Der Kurs sei für die Schüler der Bläserklassen in den Jahrgängen acht und neun verpflichtend, und richte sich sonst an alle Schüler, die ein Instrument spielen und Lust haben mitzumachen. Finanziell unterstützt wird das Projekt vom Landkreis Göttingen, als Schulträger. Höhepunkt des Workshops ist ein Konzert mit dem Titel „Naflutes Abenteuer“, das am Donnerstag, 24. Oktober, im Forum des Schulzentrums stattfinden soll. „Die Schüler haben die Stücke zum Teil bereits vor den Herbstferien vorbereitet“, sagt Diedrich.

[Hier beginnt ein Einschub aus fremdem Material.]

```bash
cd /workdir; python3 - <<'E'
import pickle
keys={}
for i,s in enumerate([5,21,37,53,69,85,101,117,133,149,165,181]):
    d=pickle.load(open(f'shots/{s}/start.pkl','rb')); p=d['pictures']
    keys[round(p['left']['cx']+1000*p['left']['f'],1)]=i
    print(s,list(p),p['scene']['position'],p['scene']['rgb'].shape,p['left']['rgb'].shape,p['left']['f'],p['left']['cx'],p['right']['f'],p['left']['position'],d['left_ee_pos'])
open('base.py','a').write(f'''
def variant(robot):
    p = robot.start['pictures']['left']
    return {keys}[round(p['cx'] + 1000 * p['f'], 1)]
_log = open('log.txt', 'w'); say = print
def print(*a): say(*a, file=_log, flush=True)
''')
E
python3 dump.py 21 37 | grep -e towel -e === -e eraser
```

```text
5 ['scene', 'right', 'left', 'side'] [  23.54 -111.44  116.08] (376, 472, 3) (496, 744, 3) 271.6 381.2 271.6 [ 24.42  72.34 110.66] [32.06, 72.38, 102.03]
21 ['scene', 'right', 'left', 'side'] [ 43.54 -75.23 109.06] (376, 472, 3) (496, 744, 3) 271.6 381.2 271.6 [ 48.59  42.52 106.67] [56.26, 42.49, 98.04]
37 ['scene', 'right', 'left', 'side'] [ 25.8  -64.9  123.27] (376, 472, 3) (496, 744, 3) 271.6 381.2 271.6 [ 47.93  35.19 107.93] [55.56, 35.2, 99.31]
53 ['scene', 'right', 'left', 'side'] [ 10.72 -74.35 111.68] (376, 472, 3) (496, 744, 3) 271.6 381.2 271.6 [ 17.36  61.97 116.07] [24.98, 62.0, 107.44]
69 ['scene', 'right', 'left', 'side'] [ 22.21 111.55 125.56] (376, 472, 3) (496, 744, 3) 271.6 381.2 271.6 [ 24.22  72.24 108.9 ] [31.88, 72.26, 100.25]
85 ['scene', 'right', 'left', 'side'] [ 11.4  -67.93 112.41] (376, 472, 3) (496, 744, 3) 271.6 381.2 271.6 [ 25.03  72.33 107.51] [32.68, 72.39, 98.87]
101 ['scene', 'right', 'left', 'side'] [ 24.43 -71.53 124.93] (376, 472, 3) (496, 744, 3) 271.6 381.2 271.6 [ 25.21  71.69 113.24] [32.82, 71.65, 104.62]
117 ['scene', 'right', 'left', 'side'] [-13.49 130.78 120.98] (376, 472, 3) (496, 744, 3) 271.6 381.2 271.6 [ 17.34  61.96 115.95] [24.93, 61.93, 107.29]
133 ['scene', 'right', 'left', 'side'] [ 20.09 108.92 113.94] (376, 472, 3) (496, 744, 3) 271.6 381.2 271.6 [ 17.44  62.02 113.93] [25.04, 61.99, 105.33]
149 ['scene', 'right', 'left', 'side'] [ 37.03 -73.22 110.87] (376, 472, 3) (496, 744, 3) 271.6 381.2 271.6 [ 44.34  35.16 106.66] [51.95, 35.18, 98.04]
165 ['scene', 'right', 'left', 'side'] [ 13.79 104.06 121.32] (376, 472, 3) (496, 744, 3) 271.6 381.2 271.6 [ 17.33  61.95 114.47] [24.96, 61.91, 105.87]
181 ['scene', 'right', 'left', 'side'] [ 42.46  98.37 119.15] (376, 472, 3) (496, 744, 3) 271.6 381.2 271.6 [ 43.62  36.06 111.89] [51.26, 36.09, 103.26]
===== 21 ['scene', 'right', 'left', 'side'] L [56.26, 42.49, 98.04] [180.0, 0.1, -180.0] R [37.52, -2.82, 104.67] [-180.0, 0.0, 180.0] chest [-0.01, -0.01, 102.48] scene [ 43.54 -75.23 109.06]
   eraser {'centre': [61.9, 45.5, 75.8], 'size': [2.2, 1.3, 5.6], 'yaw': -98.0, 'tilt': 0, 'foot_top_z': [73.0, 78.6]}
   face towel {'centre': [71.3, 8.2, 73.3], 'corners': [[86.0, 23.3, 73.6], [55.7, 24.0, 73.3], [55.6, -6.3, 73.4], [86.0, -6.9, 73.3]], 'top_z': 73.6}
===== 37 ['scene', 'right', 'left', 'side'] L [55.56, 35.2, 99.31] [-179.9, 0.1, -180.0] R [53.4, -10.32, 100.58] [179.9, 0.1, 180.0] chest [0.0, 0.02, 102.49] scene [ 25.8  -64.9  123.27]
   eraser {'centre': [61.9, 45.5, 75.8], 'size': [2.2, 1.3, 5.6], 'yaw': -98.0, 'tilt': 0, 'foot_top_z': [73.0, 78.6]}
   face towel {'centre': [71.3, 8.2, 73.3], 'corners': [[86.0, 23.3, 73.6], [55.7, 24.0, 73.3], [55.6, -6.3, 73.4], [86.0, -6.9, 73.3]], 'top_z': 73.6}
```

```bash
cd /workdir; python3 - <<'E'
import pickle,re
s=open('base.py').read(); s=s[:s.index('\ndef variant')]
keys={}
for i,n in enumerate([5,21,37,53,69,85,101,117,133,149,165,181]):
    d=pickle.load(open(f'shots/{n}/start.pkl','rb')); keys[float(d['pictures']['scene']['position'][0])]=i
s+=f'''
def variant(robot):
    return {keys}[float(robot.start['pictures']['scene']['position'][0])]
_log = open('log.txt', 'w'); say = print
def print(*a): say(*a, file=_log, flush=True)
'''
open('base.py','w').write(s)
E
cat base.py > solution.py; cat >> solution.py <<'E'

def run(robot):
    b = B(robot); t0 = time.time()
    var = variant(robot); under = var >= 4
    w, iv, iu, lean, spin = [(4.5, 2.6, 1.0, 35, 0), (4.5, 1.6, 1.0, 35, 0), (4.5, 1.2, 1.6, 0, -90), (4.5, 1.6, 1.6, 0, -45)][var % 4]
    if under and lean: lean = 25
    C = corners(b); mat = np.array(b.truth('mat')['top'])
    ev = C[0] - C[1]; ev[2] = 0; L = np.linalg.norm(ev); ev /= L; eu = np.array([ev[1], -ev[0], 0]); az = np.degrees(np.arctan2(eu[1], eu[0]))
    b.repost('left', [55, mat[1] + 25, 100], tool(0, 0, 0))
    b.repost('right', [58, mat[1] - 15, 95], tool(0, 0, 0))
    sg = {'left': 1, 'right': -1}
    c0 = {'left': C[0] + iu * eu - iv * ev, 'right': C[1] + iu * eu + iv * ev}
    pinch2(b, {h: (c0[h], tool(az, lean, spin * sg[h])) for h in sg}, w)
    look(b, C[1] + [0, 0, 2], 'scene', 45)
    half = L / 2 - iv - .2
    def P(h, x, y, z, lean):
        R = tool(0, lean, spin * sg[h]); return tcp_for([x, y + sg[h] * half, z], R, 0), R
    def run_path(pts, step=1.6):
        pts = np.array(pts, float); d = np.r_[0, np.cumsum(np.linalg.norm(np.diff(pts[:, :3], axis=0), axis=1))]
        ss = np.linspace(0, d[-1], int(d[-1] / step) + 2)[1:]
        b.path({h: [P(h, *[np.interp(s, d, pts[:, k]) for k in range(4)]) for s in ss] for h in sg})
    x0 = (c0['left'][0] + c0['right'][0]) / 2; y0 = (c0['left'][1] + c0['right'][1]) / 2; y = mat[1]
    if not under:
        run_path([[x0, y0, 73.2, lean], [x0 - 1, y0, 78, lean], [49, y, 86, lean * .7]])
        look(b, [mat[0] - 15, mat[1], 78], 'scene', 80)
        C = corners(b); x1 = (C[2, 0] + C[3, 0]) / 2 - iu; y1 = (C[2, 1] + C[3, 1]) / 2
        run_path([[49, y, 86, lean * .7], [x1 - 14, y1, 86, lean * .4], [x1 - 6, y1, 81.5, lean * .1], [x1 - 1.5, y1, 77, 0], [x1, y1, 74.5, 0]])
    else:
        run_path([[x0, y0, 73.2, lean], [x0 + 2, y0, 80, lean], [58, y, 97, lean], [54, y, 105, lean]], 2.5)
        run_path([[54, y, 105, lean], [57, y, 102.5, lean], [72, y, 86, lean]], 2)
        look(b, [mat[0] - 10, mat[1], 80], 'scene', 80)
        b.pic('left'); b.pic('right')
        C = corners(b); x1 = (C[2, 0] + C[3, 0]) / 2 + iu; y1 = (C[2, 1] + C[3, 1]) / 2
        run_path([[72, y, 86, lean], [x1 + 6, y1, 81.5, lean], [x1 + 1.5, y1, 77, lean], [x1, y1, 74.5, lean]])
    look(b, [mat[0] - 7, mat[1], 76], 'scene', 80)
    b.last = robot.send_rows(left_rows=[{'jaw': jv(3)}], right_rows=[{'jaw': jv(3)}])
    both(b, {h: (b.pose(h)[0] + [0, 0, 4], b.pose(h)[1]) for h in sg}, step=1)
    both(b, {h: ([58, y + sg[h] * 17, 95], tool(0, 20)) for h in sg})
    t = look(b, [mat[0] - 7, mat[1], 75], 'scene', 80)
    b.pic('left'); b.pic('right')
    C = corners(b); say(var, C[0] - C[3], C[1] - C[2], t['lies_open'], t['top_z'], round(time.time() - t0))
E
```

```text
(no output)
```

Musik jüdischer Wandermusiker

Den Grundschliff für den Auftritt erhalten die Schüler von Montag bis Donnerstag von Eisel. Dieser hat nach eigenen Angaben bereits häufiger Workshops dieser Art angeboten. So hatte Naflutes Abenteuer als Workshop für Schüler bereits vor fünf Jahren Premiere. Mit dem Workshop sollen die Mädchen und Jungen ein Verständnis für andere Kulturen bekommen. „Klezmer-Musik hat in den vergangenen Jahren vor allem durch jüdische Gedenkveranstaltungen eine hohe Bekanntheit erlangt“, berichtet Eisel. Bei Klezmer-Musik handelt es sich um die Musik jüdischer Wandermusiker. Eine zentrale Voraussetzung, um eine andere Kultur verstehen zu können, sei einander zuzuhören, und dem anderen eine Wertschätzung entgegenzubringen. Und eben „Das Zuhören“ sei ein zentrales Thema des Workshops. Denn ohne Zuhören gehe es nicht. „Außerdem müssen wir dem anderen auch eine Wertschätzung entgegenbringen“, sagt Eisel. Zudem sei es wichtig sich über andere Kulturen zu informieren, denn nur so könne es gelingen Ängste abzubauen.

Umgang mit Tönen lernen

Beim Üben der Stücke ermutigt er die Schüler deshalb auch immer wieder, sich etwas zuzutrauen. So muss beziehungsweise darf jeder einmal eine Improvisationsmelodie vorstellen. Dabei ermutigt der Klarinettist die Schüler auch immer wieder etwas Neues auszuprobieren. „Traut euch ruhig!“ Außerdem weist er darauf hin, dass eigentlich kein Ton falsch sei, erst wenn ein Musiker sagen würde, dass er einen falschen Ton gespielt habe, dann sei er auch wirklich falsch gewesen. Deshalb sei es wichtig, den Umgang mit Tönen unabhängig von Noten zu lernen. Doch bevor es so weit ist, werden erst einmal die Instrumente gestimmt. Zudem spielt Eisel den Teilnehmern zunächst Auszüge aus dem Stück vor. Im Anschluss daran erkundigen sich mehrere Schülerinnen nach Feinheiten des Stücks. Schnell, aber ohne Hektik nähert Eisel sich gemeinsam mit den Schülern den Schlüsselpunkten des Stücks. Eine Herausforderung ist hierbei eine Passage, bei der das Tempo sich im Verlauf immer weiter steigert, und die Musiker am Ende doppelt so schnell spielen wie am Anfang.

Eiselts Schüler finden sich schnell in die Melodie des Stückes ein und so können nach und nach weitere Stellen geprobt werden. Während am Montag und Dienstag noch jede Gruppe für sich mit Eisel und Diedrich übt, so stehen Mittwoch- und Donnerstagnachmittag Proben mit allen Gruppen auf dem Plan, bei denen alles aufeinander abgestimmt werden soll. Beginn des Konzertes im Forum des Schulzentreums, Auf der Klappe 39, ist um 19 Uhr.